Humorous drawings, which range from the classic charge with grotesquely big heads on small bodies, to sophisticated cartoon parody of both opera and its conventions for a more or less initiated audience, reveal the cultural agency of the iconographic press and raise the issues of adaptation and intertextuality, reception and readership.


Parodical spectacles are perhaps even more ephemeral than published drawings as few sources remain in order to establish a performance text – libretti were sometimes published but very few of these spectacles comprised a fully written or newly composed score that has survived.

As for the operatic comic strips, which appeared regularly in Parisian satirical journals from the mid-1880s to around 1900, parodical spectacles throughout the second half of the nineteenth century testified to the cultural significance of the work parodied.

While stage parodies exist for many successful works, parodies of operetta (which were sometimes parodies of operas themselves) were undoubtedly the most prolific. Parodies of Wagner’s operas in the sensitive Parisian reception climate also provide moments that crystallise not only public opinion, but parodical procedures and practices.

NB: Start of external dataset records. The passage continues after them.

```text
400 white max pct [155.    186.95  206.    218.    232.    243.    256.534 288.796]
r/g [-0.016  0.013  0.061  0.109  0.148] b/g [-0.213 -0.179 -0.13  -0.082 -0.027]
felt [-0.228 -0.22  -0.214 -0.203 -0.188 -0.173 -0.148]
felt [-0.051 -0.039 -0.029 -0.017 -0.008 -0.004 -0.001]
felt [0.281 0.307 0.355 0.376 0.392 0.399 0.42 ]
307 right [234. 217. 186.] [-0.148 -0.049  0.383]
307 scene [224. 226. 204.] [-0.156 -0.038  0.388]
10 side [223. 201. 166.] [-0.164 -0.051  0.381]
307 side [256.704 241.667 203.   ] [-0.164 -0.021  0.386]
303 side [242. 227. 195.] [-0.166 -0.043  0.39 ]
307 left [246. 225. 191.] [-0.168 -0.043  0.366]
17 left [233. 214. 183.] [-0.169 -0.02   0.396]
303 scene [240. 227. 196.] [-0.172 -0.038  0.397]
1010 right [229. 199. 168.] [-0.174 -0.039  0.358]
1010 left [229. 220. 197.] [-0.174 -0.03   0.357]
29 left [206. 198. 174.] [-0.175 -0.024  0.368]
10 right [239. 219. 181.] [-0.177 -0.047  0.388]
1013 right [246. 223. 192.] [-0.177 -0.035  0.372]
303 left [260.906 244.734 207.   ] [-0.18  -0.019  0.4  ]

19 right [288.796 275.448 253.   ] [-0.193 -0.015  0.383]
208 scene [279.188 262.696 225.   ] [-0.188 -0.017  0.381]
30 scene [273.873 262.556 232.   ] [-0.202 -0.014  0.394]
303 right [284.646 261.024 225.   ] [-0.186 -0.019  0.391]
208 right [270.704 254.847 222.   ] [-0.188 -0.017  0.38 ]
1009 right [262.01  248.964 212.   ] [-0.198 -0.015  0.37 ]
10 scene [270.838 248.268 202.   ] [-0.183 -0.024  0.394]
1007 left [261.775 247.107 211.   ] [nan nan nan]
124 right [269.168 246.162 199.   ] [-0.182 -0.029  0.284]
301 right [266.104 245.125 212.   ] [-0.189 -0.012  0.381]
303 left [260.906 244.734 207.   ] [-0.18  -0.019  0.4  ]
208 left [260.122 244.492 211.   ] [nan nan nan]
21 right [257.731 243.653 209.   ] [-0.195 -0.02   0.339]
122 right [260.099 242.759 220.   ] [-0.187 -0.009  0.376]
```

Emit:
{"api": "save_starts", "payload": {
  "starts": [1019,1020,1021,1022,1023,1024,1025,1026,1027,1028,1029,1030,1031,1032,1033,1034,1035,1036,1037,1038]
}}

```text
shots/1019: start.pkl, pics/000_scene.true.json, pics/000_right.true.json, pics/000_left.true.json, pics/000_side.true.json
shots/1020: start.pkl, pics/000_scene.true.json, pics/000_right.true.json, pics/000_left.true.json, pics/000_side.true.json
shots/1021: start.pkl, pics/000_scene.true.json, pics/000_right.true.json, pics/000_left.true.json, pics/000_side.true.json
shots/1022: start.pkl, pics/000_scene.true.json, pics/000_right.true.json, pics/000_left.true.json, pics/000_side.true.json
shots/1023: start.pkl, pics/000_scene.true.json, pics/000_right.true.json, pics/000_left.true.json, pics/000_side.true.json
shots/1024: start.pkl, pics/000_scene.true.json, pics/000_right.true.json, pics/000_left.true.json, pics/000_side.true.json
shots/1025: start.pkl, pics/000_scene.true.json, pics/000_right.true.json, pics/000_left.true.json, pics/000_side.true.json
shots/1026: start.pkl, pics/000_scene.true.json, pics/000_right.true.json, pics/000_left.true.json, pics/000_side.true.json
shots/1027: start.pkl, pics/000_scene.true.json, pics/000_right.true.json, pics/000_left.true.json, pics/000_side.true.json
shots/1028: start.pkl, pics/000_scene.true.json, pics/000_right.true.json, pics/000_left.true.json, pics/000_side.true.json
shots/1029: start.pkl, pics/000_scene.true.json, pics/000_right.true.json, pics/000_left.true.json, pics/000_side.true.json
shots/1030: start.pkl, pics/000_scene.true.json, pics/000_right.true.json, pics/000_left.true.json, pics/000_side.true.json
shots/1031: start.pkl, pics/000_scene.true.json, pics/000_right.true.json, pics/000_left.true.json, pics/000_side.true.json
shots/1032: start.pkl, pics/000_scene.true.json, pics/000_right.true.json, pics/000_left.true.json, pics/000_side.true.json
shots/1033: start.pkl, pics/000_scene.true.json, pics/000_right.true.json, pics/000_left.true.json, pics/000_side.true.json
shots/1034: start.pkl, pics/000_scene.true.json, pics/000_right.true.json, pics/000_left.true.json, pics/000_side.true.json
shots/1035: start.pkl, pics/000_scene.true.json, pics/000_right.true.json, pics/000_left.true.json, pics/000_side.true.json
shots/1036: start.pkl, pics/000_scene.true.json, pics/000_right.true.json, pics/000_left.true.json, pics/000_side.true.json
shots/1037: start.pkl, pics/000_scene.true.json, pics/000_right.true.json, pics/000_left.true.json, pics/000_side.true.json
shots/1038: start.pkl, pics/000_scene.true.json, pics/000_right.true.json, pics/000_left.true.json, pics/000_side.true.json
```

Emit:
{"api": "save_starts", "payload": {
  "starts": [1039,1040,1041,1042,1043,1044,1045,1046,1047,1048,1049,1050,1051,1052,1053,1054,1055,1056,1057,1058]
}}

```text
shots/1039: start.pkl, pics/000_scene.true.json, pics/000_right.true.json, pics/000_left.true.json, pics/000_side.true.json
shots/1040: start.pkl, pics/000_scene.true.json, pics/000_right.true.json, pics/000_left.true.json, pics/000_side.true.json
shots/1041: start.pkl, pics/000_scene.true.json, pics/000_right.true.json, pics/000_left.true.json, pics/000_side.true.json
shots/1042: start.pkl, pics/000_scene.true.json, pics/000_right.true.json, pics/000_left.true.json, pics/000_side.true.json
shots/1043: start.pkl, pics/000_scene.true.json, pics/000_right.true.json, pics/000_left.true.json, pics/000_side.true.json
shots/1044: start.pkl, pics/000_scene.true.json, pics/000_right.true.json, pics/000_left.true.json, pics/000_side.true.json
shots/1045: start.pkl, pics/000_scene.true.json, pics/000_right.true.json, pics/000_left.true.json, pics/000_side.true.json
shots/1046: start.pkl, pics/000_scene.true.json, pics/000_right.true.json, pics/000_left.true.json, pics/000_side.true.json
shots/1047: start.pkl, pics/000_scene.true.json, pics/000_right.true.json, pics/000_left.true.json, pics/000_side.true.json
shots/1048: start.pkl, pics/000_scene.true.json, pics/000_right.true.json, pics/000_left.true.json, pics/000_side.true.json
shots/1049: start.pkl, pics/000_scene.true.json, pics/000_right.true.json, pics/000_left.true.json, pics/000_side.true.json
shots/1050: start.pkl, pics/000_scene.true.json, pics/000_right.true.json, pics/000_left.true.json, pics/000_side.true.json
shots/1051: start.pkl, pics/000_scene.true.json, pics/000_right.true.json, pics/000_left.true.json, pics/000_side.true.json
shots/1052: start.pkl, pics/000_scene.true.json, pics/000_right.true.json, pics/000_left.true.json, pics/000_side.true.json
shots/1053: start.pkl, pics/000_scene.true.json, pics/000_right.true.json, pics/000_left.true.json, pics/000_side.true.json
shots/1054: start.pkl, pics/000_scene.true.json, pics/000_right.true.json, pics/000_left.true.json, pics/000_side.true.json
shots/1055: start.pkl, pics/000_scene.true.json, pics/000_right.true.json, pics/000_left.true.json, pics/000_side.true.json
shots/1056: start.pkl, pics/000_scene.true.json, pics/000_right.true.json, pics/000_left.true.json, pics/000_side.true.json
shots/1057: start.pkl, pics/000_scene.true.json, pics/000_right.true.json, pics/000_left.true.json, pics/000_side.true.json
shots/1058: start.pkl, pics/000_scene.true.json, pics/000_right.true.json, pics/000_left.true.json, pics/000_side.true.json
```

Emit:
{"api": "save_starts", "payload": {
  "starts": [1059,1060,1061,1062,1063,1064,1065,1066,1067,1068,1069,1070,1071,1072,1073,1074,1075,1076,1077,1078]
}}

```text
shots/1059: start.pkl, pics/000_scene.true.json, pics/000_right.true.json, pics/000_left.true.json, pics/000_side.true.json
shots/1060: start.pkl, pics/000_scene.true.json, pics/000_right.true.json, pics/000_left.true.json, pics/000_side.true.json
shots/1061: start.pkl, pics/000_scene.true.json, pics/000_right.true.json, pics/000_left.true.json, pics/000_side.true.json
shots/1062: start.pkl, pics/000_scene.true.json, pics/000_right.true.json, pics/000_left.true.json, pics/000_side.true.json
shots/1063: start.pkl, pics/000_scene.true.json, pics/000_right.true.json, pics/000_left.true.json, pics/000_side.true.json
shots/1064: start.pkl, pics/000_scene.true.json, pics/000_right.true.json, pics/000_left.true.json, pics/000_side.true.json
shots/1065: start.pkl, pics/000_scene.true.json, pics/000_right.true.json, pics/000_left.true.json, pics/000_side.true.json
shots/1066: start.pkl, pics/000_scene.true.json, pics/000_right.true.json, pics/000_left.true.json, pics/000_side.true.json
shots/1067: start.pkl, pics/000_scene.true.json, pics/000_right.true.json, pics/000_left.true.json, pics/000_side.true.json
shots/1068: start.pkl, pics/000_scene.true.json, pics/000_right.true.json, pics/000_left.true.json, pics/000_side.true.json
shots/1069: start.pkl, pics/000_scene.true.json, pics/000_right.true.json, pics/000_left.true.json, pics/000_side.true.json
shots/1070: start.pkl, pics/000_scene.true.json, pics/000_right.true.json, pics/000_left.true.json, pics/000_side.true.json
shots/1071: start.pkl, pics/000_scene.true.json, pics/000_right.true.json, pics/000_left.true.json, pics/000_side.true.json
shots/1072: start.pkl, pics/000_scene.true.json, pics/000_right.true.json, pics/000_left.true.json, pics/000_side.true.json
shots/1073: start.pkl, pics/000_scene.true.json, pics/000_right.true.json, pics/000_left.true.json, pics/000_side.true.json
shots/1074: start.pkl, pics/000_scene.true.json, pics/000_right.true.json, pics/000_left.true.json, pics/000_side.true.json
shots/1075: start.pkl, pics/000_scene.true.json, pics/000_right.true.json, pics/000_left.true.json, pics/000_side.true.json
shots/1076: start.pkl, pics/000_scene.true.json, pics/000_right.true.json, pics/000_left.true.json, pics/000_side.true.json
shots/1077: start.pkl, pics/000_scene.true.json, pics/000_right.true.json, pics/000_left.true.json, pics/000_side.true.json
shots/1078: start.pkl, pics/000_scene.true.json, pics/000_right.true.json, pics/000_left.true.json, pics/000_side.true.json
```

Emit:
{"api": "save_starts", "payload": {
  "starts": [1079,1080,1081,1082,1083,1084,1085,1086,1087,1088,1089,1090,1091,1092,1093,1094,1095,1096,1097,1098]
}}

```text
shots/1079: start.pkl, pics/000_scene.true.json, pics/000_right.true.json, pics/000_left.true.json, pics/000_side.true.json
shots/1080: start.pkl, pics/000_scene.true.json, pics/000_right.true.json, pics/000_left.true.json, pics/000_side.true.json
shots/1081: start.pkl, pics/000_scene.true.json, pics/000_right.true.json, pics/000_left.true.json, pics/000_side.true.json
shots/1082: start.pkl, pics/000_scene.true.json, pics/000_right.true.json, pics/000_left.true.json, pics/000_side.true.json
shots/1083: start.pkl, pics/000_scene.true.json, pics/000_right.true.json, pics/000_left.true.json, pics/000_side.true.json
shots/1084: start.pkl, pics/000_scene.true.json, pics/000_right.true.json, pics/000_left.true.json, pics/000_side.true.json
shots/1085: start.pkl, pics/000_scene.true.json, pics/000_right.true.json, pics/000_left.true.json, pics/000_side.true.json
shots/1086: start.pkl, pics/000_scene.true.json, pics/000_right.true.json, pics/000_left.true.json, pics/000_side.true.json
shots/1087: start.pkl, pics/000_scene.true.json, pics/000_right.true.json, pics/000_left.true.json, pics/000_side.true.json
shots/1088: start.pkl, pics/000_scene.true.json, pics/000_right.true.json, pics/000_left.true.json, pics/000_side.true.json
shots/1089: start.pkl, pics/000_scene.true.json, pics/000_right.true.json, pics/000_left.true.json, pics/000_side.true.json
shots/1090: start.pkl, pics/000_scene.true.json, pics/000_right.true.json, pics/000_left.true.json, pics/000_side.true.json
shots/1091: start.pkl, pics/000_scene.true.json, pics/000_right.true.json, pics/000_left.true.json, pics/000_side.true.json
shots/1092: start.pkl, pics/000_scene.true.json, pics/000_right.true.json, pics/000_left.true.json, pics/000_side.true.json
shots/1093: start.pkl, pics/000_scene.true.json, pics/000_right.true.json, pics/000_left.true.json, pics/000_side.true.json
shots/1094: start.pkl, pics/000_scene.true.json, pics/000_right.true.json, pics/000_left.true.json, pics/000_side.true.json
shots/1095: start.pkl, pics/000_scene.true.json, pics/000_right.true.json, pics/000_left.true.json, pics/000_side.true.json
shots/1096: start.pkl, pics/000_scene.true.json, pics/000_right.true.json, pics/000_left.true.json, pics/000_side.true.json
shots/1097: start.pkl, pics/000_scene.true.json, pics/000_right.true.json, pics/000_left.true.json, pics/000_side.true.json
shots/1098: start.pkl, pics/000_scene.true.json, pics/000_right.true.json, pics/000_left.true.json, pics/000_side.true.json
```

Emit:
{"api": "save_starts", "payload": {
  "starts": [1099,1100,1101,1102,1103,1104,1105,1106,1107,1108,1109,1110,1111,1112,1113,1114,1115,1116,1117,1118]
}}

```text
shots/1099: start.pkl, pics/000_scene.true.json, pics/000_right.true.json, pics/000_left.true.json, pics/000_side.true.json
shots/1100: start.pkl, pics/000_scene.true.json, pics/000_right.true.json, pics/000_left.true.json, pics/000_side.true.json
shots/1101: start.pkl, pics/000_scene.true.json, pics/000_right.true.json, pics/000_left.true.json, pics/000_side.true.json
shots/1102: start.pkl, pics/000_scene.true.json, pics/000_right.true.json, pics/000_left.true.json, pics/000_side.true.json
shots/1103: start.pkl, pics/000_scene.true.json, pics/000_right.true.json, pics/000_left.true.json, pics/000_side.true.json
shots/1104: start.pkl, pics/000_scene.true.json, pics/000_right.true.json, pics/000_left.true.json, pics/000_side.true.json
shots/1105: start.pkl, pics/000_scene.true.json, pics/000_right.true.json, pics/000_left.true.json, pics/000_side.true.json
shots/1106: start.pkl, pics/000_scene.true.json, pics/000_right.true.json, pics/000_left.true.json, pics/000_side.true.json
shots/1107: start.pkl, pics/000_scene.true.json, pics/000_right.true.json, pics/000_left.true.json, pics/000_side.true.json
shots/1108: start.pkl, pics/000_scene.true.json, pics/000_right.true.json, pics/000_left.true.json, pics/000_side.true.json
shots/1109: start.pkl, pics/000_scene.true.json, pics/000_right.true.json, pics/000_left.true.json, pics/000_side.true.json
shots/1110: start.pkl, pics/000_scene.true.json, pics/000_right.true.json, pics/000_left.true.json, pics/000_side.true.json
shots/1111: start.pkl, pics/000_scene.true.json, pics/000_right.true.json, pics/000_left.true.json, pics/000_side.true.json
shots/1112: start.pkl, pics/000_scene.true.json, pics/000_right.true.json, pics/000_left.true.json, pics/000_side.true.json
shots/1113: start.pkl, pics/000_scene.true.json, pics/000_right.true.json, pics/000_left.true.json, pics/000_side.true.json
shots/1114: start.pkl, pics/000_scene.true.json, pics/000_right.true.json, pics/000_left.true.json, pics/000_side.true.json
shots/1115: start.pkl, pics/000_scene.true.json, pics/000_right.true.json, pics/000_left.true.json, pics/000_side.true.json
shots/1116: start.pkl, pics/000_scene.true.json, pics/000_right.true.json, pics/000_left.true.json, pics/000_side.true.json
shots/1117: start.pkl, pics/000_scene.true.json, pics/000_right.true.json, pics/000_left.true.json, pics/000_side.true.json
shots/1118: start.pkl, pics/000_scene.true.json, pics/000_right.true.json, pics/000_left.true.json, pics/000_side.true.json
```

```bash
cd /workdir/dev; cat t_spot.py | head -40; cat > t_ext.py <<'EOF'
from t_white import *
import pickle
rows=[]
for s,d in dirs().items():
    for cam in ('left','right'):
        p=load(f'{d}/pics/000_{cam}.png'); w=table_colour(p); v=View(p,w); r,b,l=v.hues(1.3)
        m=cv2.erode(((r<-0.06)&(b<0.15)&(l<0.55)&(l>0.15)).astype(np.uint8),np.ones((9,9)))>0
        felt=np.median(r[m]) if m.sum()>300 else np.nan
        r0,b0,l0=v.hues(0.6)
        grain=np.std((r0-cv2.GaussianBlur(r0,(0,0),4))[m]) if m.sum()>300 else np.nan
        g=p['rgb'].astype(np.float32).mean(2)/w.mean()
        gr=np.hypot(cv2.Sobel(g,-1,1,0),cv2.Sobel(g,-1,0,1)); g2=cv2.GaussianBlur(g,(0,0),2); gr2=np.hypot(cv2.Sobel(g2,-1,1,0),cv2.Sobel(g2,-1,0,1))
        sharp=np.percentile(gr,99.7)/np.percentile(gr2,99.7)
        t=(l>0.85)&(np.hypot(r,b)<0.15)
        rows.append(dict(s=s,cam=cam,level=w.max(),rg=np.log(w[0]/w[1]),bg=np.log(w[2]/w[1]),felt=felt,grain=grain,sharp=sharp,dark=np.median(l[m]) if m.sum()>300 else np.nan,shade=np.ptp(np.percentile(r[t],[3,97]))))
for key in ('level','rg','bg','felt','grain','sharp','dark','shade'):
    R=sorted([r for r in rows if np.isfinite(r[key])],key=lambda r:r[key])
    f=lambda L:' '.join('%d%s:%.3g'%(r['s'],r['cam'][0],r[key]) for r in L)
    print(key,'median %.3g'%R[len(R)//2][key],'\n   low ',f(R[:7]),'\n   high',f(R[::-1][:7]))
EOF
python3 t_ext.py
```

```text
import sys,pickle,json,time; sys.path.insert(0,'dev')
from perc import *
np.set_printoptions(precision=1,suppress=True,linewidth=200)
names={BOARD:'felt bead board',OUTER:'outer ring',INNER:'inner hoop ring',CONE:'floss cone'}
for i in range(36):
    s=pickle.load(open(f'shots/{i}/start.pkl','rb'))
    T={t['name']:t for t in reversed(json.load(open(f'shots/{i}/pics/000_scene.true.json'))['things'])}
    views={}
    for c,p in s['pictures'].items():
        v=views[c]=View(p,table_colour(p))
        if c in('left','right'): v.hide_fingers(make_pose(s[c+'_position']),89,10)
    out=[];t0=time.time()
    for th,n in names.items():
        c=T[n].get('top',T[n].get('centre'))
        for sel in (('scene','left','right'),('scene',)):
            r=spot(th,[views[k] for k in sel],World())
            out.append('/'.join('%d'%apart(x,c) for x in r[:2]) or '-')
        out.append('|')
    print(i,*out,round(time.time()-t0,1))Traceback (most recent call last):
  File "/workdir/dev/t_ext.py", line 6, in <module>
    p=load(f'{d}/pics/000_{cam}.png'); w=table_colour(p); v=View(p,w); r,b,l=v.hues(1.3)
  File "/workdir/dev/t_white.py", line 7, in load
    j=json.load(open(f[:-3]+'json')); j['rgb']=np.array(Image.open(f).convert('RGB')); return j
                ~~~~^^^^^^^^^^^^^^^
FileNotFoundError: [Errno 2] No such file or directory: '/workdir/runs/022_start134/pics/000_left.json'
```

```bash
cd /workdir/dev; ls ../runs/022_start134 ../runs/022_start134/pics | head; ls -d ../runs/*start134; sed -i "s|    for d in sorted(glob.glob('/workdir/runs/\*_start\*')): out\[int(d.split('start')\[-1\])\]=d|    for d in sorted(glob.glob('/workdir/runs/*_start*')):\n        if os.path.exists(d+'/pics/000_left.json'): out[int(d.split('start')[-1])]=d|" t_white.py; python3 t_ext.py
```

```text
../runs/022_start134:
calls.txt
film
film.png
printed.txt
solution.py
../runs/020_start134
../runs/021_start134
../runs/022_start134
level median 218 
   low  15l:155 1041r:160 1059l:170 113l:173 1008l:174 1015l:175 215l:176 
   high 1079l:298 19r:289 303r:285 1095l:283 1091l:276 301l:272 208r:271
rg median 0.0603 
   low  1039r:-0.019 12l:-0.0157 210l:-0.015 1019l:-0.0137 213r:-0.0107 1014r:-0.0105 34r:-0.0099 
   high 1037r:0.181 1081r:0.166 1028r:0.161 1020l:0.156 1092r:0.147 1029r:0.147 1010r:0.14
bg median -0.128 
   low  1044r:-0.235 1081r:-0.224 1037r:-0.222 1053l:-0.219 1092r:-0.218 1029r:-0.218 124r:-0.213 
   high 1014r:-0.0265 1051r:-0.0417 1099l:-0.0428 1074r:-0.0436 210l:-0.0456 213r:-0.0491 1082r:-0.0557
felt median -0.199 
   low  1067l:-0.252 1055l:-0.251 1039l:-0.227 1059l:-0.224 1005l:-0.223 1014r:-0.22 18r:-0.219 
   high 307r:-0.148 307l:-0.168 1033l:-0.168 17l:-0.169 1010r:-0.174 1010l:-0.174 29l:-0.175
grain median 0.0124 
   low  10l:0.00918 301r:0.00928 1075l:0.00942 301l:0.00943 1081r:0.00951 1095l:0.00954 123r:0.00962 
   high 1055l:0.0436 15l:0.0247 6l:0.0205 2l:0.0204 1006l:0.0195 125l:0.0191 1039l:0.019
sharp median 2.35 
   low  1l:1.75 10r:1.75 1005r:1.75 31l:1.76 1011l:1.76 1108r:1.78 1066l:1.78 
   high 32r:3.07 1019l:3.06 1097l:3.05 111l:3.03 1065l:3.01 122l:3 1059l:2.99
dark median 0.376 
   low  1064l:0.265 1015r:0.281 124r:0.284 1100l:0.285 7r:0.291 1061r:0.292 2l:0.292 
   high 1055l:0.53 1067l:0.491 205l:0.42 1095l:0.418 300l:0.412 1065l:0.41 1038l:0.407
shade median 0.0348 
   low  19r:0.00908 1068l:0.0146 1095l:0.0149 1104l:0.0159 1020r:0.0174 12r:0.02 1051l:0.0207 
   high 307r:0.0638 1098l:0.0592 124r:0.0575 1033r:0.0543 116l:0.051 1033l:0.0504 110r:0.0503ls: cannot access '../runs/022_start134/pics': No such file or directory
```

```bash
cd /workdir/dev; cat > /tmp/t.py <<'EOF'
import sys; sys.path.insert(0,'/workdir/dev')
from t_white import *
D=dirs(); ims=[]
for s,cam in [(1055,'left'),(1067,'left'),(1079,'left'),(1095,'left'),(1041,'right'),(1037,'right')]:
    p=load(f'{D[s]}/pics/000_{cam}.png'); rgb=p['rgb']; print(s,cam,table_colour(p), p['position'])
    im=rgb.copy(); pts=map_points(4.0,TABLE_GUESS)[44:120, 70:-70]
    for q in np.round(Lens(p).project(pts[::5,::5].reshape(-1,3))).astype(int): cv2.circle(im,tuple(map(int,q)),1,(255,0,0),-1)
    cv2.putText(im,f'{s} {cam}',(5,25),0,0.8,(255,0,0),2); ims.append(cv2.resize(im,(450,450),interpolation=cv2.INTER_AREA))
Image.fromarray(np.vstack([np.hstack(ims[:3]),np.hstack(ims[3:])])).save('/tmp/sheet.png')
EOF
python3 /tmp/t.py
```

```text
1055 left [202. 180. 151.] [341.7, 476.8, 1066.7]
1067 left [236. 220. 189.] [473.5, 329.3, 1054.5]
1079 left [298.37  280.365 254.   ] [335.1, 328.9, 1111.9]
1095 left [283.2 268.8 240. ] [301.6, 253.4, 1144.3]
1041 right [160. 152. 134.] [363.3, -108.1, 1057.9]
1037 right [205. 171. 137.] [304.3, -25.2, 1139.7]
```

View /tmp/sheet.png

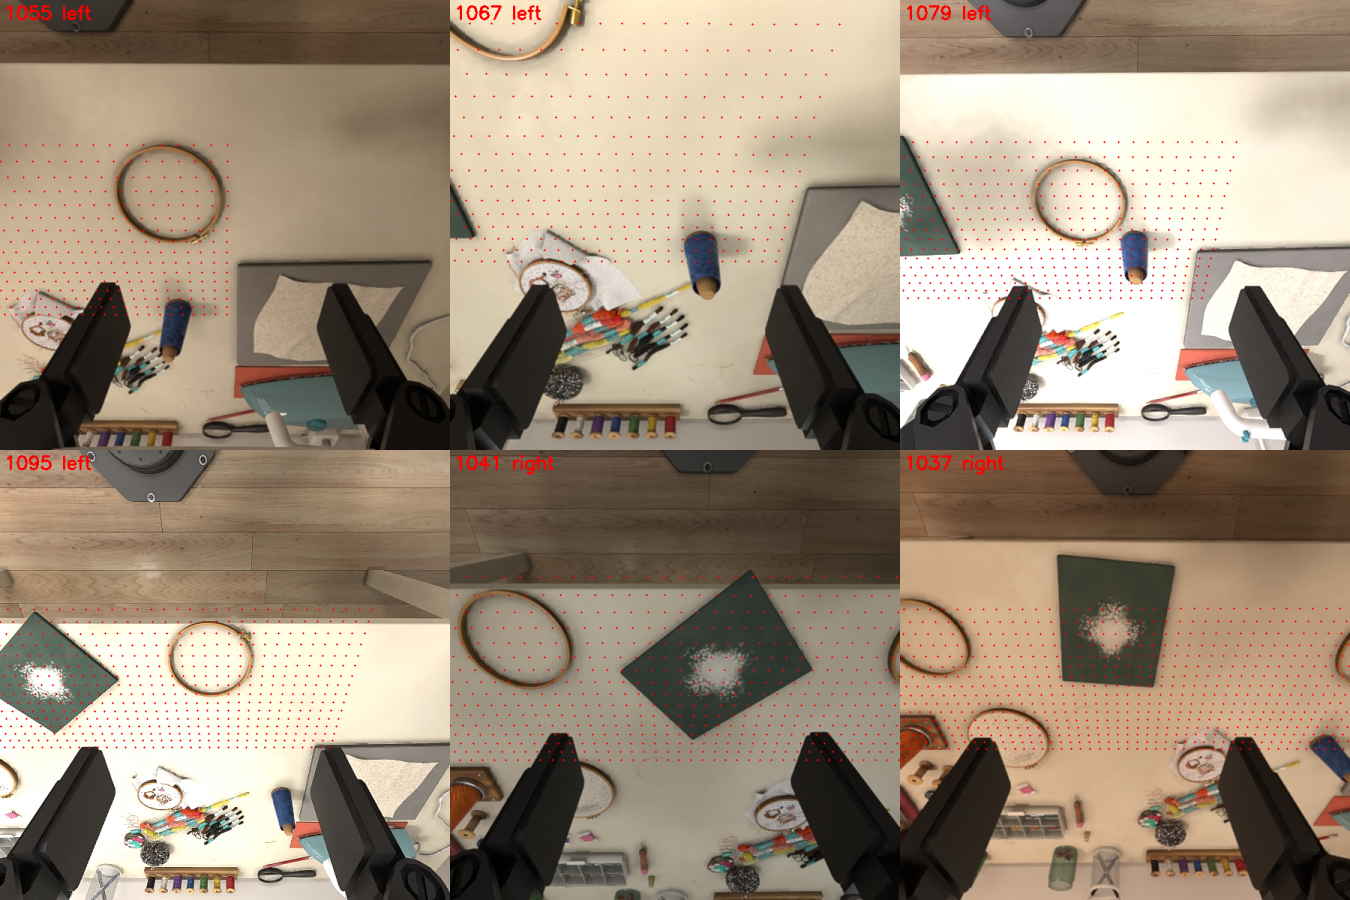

Dr Clair Rowden published the article Memorialisation, Commemoration and Commodification: Massenet and Caricature’ in Cambridge Opera Journal.

In addition, Dr Rowden contributed a chapter:

  • on ‘Cariculture’ in 1890s Paris, to a volume edited by Antonio Baldassare, Debra Pring and Pablo Sotuyo Blanco (Enhancing music iconography research: considering the current, setting new trends).
  • on Parodying Tannhäuser on the Parisian popular stage, 1861, for publication in the volume Traces of Performance (ed. Anne Sivuoja-Kauppala).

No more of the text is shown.